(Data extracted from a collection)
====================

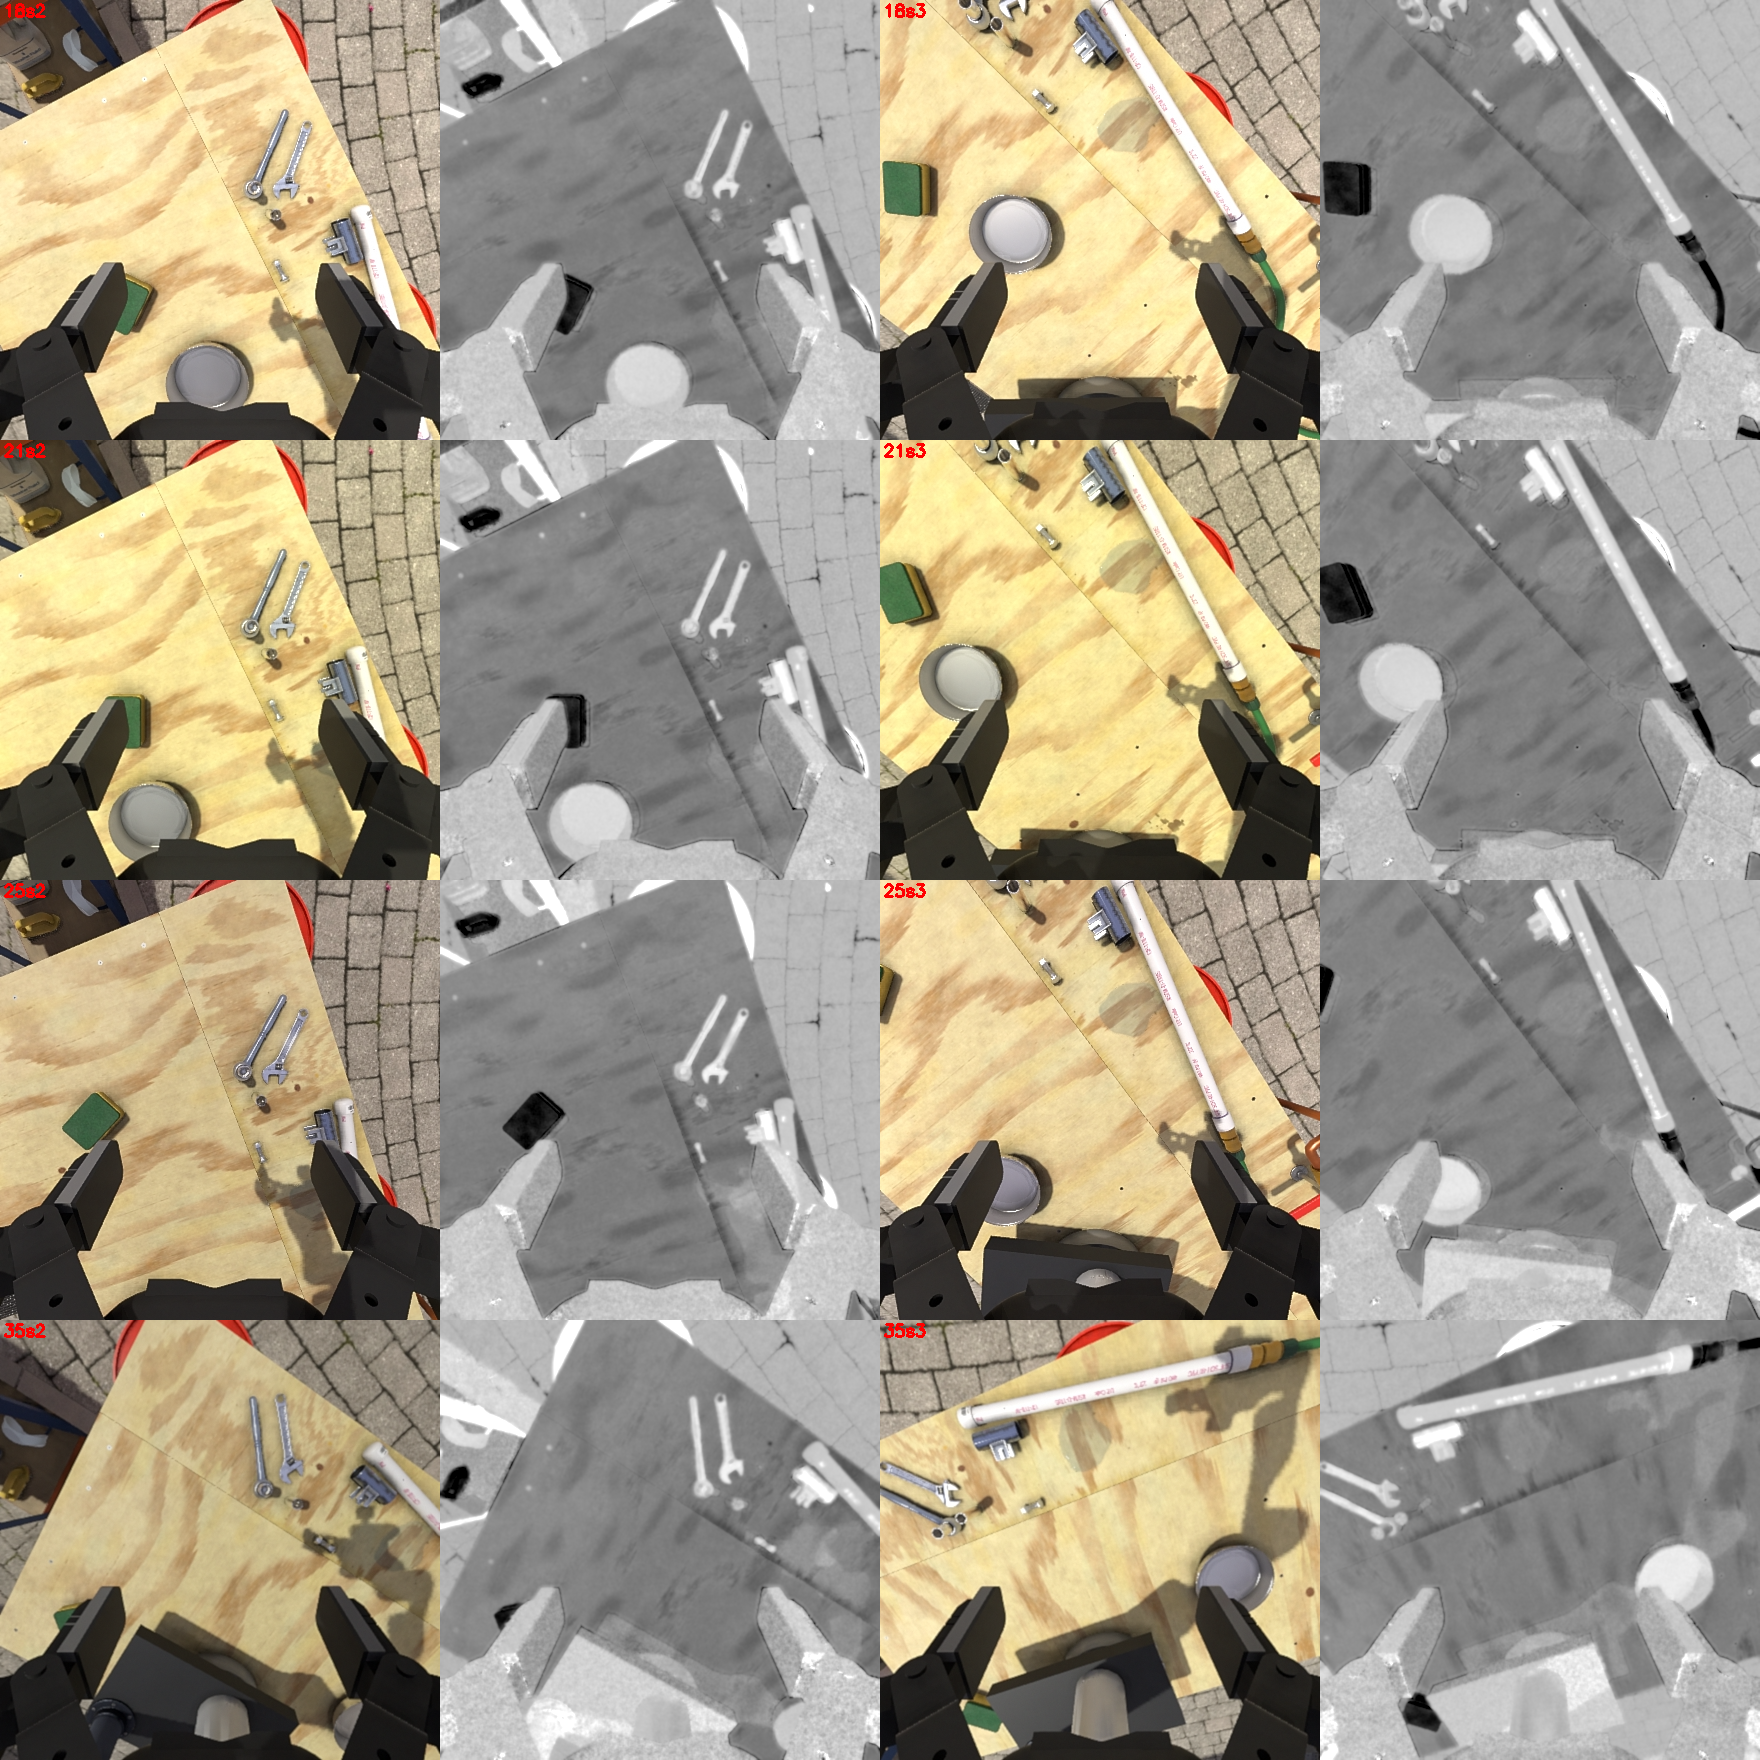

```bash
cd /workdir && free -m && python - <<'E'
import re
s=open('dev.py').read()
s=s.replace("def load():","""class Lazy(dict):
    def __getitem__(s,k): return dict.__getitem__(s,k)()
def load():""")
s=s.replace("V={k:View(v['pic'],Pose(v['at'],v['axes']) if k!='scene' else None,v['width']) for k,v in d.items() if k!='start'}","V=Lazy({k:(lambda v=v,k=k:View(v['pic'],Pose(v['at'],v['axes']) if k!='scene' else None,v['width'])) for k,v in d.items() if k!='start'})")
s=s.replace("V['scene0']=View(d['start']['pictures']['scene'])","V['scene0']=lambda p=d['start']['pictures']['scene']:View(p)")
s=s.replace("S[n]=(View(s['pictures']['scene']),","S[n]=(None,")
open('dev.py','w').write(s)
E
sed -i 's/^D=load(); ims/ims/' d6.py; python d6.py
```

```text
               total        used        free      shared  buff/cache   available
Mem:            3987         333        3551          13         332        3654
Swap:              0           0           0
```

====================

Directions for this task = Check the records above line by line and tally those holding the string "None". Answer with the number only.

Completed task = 2